Разделись они в избе до белья, только брюки постеснялись снять, укрылись одеяльцами — тепло, сухо, а сон не идет. Бурчали пустые животы, и оттого тошнотная слабость во всем теле, вот и ворочались, кряхтели, вздыхали. И хозяйка на печи, видно, тоже не спала, тоже вздыхала.
— Хоть бы пожевать чего, — прошептал Сашкин сосед.
— Тише ты, — перебил Сашка, а сам о том же мечтал.
Сколько они без сна промаялись, сказать трудно, полчаса, час ли, только вдруг услышали, соскользнула хозяйка с печи, загремела чугунами и к ним подошла.
— Держите, пожуйте малость. А то ни у вас, ни у меня сна нету, — и сунула им в руки по две картофелины.
— Спасибо, — выдыхнул Сашка и сразу зубами в теплую мякоть. Зажевал медленно, сосед тоже не спешил — знают они, как есть надо, научила передовая.
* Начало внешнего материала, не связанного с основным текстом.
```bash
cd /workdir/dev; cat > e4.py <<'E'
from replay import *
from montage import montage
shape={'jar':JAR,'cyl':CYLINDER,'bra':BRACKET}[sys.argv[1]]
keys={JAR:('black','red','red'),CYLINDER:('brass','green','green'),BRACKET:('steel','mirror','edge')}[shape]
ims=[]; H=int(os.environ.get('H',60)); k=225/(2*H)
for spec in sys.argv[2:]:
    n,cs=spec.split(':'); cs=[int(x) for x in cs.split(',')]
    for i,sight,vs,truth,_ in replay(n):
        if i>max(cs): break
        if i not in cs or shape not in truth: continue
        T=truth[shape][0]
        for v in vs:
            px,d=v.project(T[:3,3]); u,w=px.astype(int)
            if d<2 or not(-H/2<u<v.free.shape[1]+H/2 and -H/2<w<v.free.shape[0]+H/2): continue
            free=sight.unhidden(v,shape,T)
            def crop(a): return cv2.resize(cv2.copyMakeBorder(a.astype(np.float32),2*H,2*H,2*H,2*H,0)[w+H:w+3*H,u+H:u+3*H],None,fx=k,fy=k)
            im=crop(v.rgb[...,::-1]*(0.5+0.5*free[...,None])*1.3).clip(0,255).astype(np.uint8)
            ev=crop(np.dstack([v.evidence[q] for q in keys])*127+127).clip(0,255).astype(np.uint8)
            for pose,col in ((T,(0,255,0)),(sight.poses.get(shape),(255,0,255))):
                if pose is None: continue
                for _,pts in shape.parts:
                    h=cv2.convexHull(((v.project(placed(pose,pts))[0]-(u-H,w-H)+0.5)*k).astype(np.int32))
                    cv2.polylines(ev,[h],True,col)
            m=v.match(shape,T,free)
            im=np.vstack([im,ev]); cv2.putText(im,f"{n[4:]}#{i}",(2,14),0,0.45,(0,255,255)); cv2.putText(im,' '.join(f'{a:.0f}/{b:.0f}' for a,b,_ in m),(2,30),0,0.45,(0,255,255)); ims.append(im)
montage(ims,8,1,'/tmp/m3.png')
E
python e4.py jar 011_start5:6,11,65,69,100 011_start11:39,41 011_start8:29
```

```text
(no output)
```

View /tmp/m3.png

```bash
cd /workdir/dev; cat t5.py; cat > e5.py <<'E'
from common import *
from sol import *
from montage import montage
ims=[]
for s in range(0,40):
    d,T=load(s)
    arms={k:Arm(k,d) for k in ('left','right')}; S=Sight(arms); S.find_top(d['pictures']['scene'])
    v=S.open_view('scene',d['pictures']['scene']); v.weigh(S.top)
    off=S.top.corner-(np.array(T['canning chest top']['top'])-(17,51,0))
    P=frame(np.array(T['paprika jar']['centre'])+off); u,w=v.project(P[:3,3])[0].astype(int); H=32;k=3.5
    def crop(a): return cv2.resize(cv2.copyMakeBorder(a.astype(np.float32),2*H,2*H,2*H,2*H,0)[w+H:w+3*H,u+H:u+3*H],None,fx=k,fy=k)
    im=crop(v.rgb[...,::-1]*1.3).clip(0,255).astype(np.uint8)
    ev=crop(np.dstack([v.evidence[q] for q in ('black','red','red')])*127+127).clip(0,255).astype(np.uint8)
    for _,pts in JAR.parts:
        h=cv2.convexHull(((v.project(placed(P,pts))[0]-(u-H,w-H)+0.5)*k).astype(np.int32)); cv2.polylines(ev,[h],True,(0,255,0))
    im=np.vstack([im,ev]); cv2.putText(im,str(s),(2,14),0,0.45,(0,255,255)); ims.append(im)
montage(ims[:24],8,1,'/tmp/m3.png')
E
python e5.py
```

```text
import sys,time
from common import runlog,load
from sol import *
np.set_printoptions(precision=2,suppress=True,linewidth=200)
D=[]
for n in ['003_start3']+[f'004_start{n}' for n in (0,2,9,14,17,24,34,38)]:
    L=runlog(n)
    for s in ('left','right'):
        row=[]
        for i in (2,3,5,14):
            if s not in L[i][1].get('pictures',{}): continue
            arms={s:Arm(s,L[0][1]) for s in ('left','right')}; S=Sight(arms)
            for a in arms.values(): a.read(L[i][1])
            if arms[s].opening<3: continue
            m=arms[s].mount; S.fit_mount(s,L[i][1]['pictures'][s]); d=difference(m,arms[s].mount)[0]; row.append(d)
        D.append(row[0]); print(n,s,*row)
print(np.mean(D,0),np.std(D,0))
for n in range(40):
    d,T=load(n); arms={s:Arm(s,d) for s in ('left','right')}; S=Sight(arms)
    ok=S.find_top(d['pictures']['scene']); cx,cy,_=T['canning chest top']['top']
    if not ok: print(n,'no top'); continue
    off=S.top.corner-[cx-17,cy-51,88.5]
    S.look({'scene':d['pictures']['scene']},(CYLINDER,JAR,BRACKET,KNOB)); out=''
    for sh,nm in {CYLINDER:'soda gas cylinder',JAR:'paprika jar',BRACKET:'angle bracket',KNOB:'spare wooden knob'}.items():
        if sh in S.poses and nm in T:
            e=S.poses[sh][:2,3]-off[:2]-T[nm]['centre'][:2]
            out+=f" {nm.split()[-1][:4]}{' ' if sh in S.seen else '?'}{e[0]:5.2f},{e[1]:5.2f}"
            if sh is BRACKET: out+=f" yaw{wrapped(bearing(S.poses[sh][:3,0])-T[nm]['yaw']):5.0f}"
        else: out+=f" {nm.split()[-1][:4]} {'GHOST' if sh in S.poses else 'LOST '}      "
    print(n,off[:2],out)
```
Утром, проснувшись рано, задерживаться они не стали. Поблагодарили хозяйку за хлеб-кров, мечтая, конечно, втайне, не даст ли она чего на дорогу, но она, пожелав доброго пути, отвернулась от них сразу. Попутчик Сашкин потоптался еще немного, делая вид, что одежу поправляет, но Сашка тронул его за локоть — пошли, дескать, нечего себе и хозяйке душу мытарить.
Утро не выдалось — пасмурно, небо в серых облаках, но Сашкин однопутник (Жорой его звали) воздух ноздрями потянул, расплылся в улыбке и за свое:
— Утро-то какое! Воздух! А тишина... Красота!
— Курево у нас к концу, — остудил его Сашка.
— Подумаешь, курево! Ерунда! Попросим где-нибудь табачку. Ты об этом не думай. Все это суета сует. Главное, к жизни идем, Сашка, к жизни!
— Ты почему в санроте не остался?
— Свободы, брат, захотел. Три года в армии я, все по приказу делать приходилось. А сейчас иду куда хочу. Захочу, на травке поваляюсь, захочу, в любой деревне остановлюсь, а захочу, мимо пройду. Свобода, брат, великое дело. Хоть на месяц, хоть на два, но сам я себе хозяин, а в санроте врачей слушайся, сестер слушайся, начальство приветствуй... Понял?